Frankfurter Allgemeine Zeitung | Besprechung von 07.12.2016Liebe Leute fand er nur in der Familie
Reiche Ernte eines großen Schaffens: Zum hundertsten Geburtstag von Wolfgang Hildesheimer erscheinen eine Biographie, ein Aufsatzband und die Briefe des Schriftstellers an seine Eltern.
Der Schriftsteller Wolfgang Hildesheimer gehörte in den fünfziger und sechziger Jahren zum Kanon der westdeutschen Gegenwartsliteratur und erhielt 1966 für seinen Roman "Tynset" den Büchnerpreis. Daran muss heute explizit erinnert werden, weil sein Name jüngeren Lesern mehrheitlich gar nichts sagt und ältere ihn gründlich vergessen zu haben scheinen. Zwar fristet sein Werk in einer siebenbändigen, bei Suhrkamp erschienenen Ausgabe ein Schattendasein in Bibliotheken und ist in Einzelausgaben weitgehend noch greifbar, aber aus dem Kanon der deutschen Gegenwartsliteratur scheint er verschwunden.
Immerhin hat Suhrkamp nun zu Hildesheimers hundertstem Geburtstag am 9. Dezember zwei voluminöse Bände mit Briefen an seine Eltern herausgebracht, der Aachener Literaturwissenschaftler Stephan Braese bei Wallstein eine substantielle Biographie des Autors vorgelegt und die edition text + kritik Hildesheimer ihm ihr diesjähriges "Jahrbuch für die Literatur der fünfziger Jahre" gewidmet, das einige sehr bemerkenswerte Beiträge enthält.

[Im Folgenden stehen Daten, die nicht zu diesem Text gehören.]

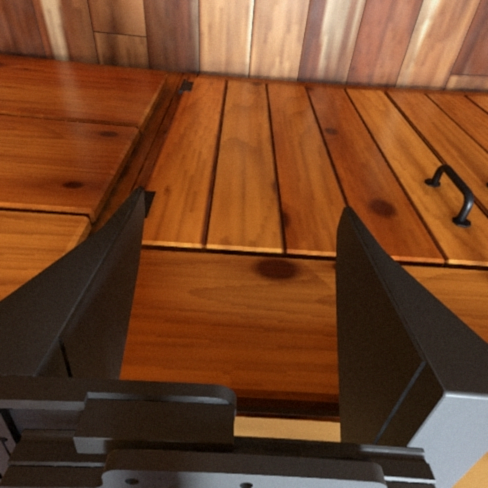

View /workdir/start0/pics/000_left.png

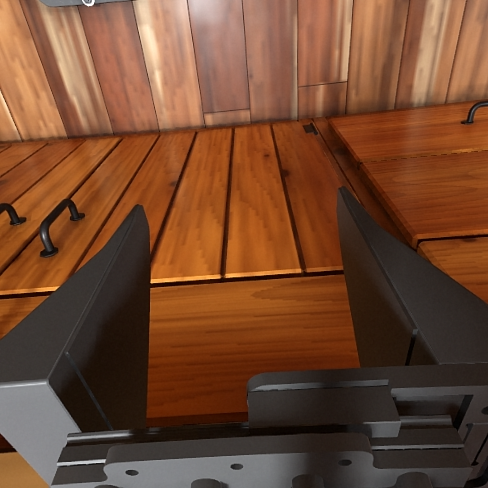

Stephan Braese ist sich der besonderen Aufgabe bewusst, die es bedeutet, eine Biographie gerade über Wolfgang Hildesheimer zu schreiben. Denn dieser Autor hat sich über das biographische Genre mehrfach kritisch geäußert und seine eigene Lebensgeschichte in fünf kurzen Abrissen zwischen 1953 und 1966 immer wieder neu erzählt und die Schwerpunkte verschoben. Mit der Analyse dieser Selbstdarstellungen beginnt Braese seine Biographie. Zudem hat Hildesheimer selbst zwei Biographien geschrieben, die eine, seinen größten Publikumserfolg überhaupt, über Mozart und die andere, vielleicht sein geheimes Meisterwerk, über den englischen Adligen und Kunsttheoretiker Andrew Marbot, der 1830 im Alter von 29 Jahren von seinem Wohnsitz Urbino aus einen Gang ins Gebirge macht und nicht mehr zurückkehrt: verschollen für immer. Der Clou dabei ist der Umstand, dass hier jemand verschwindet, der nie gelebt hat, denn Marbot ist eine fiktive Schöpfung Hildesheimers. Sein Leben und seine nachgelassenen Schriften sind indes so überzeugend dargestellt, dass manche Leser und Rezensenten ihn als historische Figur für bare Münze genommen haben.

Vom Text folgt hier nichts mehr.